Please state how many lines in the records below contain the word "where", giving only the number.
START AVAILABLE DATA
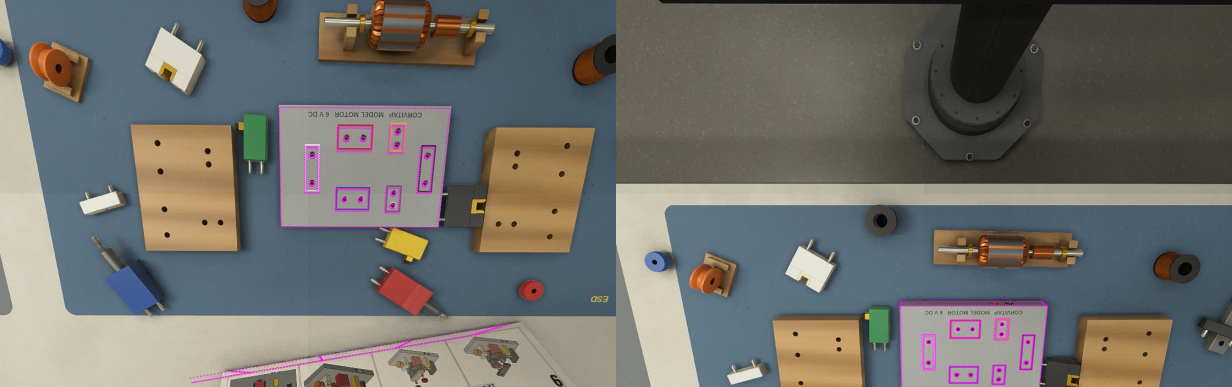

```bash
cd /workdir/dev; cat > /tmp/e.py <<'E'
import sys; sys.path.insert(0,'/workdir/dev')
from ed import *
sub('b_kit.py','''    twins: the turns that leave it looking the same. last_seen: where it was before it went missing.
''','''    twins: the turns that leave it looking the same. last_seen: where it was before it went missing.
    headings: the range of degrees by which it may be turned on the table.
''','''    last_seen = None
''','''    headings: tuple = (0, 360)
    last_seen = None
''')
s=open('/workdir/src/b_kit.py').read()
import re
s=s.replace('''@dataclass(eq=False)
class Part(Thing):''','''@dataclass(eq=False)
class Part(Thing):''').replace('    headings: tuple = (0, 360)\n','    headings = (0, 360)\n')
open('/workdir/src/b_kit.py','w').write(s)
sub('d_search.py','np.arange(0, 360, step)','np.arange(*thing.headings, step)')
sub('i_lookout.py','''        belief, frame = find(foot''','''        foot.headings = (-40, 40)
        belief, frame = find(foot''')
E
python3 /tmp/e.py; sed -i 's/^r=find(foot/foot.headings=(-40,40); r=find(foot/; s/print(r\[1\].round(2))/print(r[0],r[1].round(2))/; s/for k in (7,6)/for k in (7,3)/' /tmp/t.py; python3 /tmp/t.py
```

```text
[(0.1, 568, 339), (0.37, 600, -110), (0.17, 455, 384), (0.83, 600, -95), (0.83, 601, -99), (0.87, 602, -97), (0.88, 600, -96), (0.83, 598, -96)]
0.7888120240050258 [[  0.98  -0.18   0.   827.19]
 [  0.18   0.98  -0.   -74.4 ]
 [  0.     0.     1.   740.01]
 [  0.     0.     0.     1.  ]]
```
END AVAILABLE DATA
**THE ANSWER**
2